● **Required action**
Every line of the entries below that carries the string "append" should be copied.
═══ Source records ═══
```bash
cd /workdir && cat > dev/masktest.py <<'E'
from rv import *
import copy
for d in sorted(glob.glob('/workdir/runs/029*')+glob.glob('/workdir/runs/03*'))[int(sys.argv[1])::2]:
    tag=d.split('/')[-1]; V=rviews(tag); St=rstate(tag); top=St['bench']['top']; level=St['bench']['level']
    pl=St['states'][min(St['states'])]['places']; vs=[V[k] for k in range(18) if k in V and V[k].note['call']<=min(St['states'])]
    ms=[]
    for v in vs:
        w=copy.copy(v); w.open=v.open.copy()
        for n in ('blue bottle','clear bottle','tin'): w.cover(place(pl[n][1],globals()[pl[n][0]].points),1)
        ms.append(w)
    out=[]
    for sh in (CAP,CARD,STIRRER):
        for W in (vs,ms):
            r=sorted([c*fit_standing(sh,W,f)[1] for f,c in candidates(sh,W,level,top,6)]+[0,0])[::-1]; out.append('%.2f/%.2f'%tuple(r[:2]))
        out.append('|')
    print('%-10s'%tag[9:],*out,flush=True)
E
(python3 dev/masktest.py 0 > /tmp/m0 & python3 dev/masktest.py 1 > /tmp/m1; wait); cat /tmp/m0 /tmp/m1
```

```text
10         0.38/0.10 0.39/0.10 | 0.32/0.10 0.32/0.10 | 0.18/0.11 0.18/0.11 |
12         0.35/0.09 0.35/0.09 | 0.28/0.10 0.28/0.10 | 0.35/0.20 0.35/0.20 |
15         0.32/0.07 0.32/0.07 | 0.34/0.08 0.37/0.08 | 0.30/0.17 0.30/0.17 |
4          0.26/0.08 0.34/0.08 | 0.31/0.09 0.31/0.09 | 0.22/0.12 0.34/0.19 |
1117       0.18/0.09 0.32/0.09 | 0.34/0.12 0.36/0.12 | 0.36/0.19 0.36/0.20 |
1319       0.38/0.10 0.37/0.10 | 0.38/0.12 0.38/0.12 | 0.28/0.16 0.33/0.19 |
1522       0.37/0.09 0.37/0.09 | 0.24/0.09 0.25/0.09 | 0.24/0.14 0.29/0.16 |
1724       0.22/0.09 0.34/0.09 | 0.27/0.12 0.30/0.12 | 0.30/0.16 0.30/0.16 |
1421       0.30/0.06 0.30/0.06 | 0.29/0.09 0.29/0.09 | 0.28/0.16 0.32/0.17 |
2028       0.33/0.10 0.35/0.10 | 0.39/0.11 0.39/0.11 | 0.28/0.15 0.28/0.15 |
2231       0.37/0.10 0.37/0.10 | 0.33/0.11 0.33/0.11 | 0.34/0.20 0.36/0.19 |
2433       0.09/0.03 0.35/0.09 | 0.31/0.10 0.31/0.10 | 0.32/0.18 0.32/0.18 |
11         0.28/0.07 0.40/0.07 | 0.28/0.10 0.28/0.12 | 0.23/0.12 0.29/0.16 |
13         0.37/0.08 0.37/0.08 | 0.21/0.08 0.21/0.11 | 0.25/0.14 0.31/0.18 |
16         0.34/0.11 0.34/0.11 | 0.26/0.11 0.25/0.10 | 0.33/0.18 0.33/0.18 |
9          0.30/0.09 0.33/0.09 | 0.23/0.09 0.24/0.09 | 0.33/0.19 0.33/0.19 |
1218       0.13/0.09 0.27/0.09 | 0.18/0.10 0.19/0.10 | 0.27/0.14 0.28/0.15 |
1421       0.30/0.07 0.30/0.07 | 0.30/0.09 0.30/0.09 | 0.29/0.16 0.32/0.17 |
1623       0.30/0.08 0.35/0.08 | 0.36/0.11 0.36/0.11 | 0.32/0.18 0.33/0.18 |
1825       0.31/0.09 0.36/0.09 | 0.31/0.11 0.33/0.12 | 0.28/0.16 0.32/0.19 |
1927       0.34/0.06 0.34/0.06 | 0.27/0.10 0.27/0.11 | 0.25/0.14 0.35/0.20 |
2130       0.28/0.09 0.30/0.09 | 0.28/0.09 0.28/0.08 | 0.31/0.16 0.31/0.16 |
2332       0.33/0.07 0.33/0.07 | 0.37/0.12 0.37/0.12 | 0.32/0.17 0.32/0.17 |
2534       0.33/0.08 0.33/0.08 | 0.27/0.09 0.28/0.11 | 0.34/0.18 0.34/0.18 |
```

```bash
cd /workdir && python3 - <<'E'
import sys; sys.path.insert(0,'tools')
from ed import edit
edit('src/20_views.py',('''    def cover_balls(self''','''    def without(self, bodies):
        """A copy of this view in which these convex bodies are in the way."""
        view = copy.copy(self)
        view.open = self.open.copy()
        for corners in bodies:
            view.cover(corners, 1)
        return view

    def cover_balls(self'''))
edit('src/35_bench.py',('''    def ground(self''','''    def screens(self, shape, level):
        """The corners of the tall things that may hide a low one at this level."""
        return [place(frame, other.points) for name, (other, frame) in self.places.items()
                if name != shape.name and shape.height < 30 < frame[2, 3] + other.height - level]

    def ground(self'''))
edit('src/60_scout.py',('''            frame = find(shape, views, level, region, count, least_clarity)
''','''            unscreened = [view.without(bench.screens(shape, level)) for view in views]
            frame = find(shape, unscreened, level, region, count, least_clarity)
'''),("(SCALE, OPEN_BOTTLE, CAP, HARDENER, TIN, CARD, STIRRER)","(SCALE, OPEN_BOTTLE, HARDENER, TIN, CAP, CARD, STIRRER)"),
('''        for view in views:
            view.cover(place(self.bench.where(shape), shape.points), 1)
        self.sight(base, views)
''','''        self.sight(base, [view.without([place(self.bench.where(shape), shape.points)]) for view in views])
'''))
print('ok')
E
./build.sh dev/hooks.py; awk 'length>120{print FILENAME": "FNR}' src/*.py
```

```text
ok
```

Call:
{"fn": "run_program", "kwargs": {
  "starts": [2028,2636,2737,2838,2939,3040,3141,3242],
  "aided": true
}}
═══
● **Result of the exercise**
        ms.append(w)
            r=sorted([c*fit_standing(sh,W,f)[1] for f,c in candidates(sh,W,level,top,6)]+[0,0])[::-1]; out.append('%.2f/%.2f'%tuple(r[:2]))
        out.append('|')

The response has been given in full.